Size-dependent properties. (A) Polyacrylamide gel electrophoresis, to verify heterogeneity, separate, and purify AuNCs into fractions or subpopulations of specific size (line 1, original sample; line 2, fraction #1; line 3, fraction #2; line 4, fraction #3). (B) Absorbance spectroscopy of gold nanoclusters, as-produced mixture, and purified fractions. Adapted with permission from ref. [93] Copyright 2016 American Chemical Society.

Conclusion and outlook

NCs are emerging as highly useful materials in a wide range of fields.
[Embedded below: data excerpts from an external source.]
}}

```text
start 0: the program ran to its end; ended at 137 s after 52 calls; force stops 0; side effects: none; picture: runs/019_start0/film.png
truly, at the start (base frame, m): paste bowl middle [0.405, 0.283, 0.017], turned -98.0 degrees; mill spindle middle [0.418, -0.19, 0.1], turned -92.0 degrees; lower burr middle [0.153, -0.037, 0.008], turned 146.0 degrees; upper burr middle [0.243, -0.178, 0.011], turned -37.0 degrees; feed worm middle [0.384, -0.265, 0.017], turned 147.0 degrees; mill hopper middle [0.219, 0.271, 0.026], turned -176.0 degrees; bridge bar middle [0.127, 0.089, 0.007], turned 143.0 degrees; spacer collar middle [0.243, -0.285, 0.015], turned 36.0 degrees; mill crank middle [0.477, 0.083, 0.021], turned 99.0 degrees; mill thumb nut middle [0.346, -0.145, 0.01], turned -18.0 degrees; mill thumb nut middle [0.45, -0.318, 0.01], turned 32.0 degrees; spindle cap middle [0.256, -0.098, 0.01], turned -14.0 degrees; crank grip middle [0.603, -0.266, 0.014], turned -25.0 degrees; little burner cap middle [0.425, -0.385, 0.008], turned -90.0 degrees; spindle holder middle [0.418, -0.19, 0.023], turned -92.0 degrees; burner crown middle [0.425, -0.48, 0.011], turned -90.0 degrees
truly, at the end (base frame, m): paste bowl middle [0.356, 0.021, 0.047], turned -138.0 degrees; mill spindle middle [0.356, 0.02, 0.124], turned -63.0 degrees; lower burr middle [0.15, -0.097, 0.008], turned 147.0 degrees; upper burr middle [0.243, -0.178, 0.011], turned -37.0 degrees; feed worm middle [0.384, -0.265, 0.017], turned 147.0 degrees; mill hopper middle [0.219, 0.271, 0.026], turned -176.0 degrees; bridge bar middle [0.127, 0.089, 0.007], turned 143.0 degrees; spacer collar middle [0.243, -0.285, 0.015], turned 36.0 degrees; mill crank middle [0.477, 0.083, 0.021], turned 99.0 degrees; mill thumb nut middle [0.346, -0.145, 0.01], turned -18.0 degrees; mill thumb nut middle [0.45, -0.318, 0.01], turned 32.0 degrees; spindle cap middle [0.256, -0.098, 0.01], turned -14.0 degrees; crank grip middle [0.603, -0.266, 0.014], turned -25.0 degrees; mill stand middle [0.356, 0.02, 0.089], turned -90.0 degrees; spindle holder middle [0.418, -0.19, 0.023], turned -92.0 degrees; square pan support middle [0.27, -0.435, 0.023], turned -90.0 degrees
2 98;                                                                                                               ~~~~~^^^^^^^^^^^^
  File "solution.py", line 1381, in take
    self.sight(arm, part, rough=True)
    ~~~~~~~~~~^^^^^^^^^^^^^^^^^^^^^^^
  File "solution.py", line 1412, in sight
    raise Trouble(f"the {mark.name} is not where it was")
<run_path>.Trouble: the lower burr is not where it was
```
As applications emerge, effective purification of these NCs becomes critical. Polarity-based precipitation methods purify NCs with high efficiency, but the stability and hence properties of the NCs may be compromised. Size exclusion methods are useful but are efficient only when the size of NC and impurity is significantly different. For separation of different species of NCs, chromatography and gel electrophoresis techniques can isolate the NCs with only slightly different properties. But the yields for these strategies can vary. In summary, significant efforts should be directed towards the effective purification and separation process for NCs without destroying their original properties.

Highlights.

• Different mechanisms for purification of nanoclusters are summarized on the basis of polarity and size.

• Different techniques for separation of NCs are evaluated on the basis of chromatography and electrophoresis.

• The insightful discussion on efficiency, yield and time for purification/separation are proposed.

• The properties of NCs that support the success of the purification/separation protocol are stated.